È l’intenzione che conta e fa il movimento. La forza è fatica e la naturalezza è un sorriso sulle labbra di Siro Guglielmi, Silvia Gribaudi, Matteo Marchesi, Andrea Rampazzo. Graces, scritto e coreografato dalla stessa Gribaudi e da Matteo Maffesanti, è un incontro nel Chiostro di Santa Chiara che non lascia indietro nessuno: il gruppo è il fine. Dove non arriva uno, arriva l’altro a conquistare la posizione da cui, poi, ripartire uniti. La bellezza è l’insieme, è la somma, è plurale: le bellezze.

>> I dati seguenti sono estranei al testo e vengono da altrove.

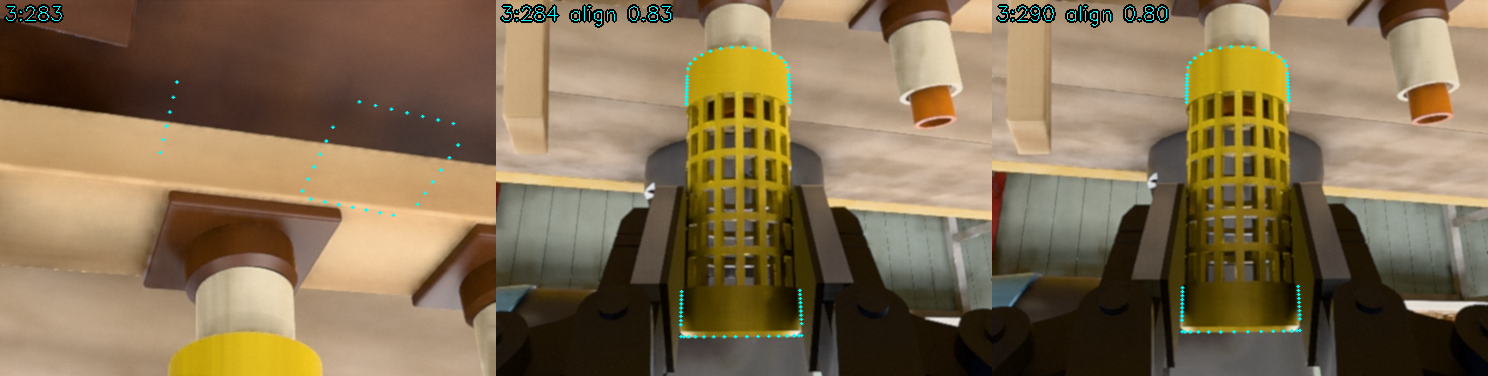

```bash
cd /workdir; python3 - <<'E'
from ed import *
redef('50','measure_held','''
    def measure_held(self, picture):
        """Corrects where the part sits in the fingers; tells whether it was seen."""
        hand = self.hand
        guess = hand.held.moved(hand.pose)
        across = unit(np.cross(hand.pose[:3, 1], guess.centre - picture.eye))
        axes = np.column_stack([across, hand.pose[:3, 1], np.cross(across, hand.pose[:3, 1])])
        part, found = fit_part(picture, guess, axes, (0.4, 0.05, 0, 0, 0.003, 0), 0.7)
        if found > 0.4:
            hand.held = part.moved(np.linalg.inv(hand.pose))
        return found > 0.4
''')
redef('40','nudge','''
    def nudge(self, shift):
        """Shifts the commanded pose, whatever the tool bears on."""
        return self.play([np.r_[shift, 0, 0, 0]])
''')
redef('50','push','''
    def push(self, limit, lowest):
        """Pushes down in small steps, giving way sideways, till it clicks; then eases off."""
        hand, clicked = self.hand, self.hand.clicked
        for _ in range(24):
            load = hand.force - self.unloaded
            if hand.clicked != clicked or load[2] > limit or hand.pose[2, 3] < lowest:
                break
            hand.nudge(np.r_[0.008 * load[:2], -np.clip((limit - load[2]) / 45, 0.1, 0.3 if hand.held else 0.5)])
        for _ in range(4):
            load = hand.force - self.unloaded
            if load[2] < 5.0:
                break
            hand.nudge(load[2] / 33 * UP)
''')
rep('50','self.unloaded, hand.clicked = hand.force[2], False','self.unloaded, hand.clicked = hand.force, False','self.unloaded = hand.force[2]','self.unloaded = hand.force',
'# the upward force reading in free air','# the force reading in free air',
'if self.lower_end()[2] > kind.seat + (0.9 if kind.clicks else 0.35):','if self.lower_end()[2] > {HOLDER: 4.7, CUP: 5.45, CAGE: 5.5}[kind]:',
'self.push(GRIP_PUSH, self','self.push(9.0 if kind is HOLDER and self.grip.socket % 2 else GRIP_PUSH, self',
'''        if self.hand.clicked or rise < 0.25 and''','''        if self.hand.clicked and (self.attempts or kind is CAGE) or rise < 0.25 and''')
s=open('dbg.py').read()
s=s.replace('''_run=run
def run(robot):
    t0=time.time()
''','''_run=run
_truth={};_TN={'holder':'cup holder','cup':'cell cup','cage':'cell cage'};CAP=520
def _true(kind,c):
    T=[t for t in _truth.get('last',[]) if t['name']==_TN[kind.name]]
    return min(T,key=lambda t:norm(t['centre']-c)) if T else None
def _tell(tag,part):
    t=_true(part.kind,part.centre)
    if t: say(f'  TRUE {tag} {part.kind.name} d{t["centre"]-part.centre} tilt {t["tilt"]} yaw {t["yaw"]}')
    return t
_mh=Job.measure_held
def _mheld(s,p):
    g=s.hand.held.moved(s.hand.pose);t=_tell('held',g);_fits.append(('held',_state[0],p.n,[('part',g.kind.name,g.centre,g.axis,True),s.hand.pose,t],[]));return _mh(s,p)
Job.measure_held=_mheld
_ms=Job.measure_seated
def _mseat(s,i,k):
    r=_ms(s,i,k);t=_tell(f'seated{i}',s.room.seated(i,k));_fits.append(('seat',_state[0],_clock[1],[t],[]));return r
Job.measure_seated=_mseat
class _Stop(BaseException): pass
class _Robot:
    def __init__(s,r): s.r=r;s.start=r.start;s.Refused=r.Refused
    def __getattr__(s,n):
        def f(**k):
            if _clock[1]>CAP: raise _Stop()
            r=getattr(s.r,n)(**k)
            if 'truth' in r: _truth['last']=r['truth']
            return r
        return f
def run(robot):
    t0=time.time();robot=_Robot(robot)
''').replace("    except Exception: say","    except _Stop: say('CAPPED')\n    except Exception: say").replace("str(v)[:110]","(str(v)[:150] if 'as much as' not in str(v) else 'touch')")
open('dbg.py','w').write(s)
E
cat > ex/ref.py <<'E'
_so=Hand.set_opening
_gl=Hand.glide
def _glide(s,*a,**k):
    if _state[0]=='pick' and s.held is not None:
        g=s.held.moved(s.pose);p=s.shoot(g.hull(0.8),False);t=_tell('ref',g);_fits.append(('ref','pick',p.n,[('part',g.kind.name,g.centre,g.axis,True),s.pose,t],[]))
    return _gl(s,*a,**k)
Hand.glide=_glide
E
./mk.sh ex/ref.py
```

L’ideale neoclassico, statuario delle Tre Grazie di Antonio Canova si tramuta, infatti, nello slancio scolpito dei tre danzatori e, a un tempo, nella morbida dirompenza della danzatrice. Silvia Gribaudi è l’elemento di rottura dell’intero “gruppo scultoreo”. Ogni volta che si ferma e lascia proseguire gli altri, riporta con i piedi per terra le loro forme e le formalità, anche, della danza in genere. E, cosa ancora più importante, con lei prende corpo e di nuovo vigore il nostro sempre più arduo rialzarci.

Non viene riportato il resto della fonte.